Open wpkelso opened 1 week ago

wpkelso commented 1 week ago

What Happened?

In the list view, Typst files (.typ) are recognized as Objective-C files sometimes, rather than always falling back to a generic text file

Steps to Reproduce

  1. Open a directory containing a .typ file
  2. Open list view, or look at the properties of any .typ file

Expected Behavior

I would expect the file browser to either fall back to recognizing a file as a generic text file if it doesn't know what the extension is. Alternatively, add Typst source file as a recognized file type

OS Version

7.x (Horus)

Session Type

Classic Session (X11, This is the default)

Software Version

Latest release (I have run all updates)

Log Output

No response

Hardware Info

No response

jeremypw commented 1 week ago

Files gets the displayed "Type" field from a FileAttribute (STANDARD_CONTENT_TYPE or FAST_CONTENT_TYPE) associated with the file. This is probably why the result may vary - it depends on what mime-type was given to the file. Could you check on the Properties of the .typ files with different Type descriptions to see what MIME type they have?

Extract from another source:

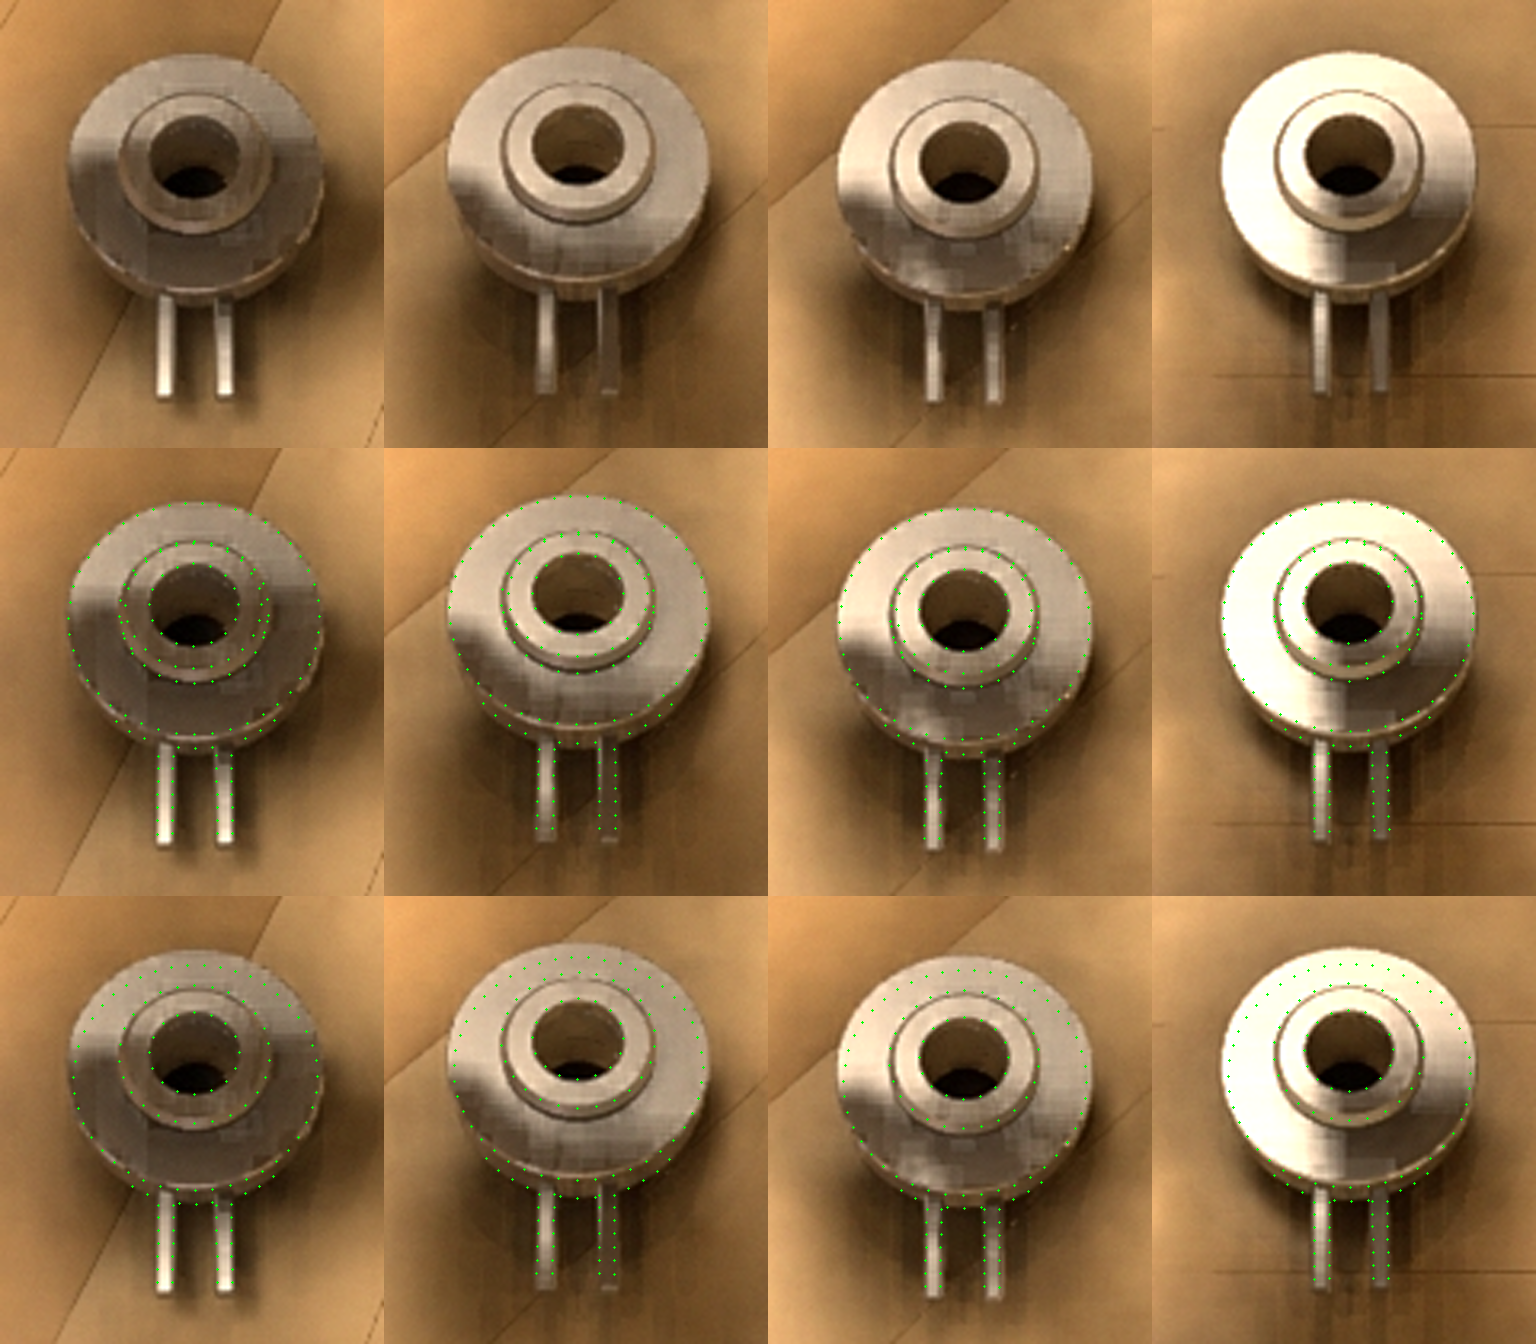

A quick look at /usr/share/mime/globs (on OS7.1) indicates there is no system level association of the extension *.typ with any mime-type. usr/share/mime/types shows that there is at least one mime-type (text/x-objcsrc) recognised as an Objective C source file.

So it looks like some of your files do not have sufficient metadata for the system to determine their exact type and it cannot be recognized from the extension so it is regarded as generic text. There is not a lot Files can do about that.

It is possible to register a new mimetype-extension association (this is often done by applications to register their own custom extension/mimetype/icon), but which ones are present out of the box is a system level responsibility I think.

jeremypw commented 1 week ago

If this is fixed at system level then it will also enable other application (e.g. Code) to correctly recognise *.typ files as Objective C.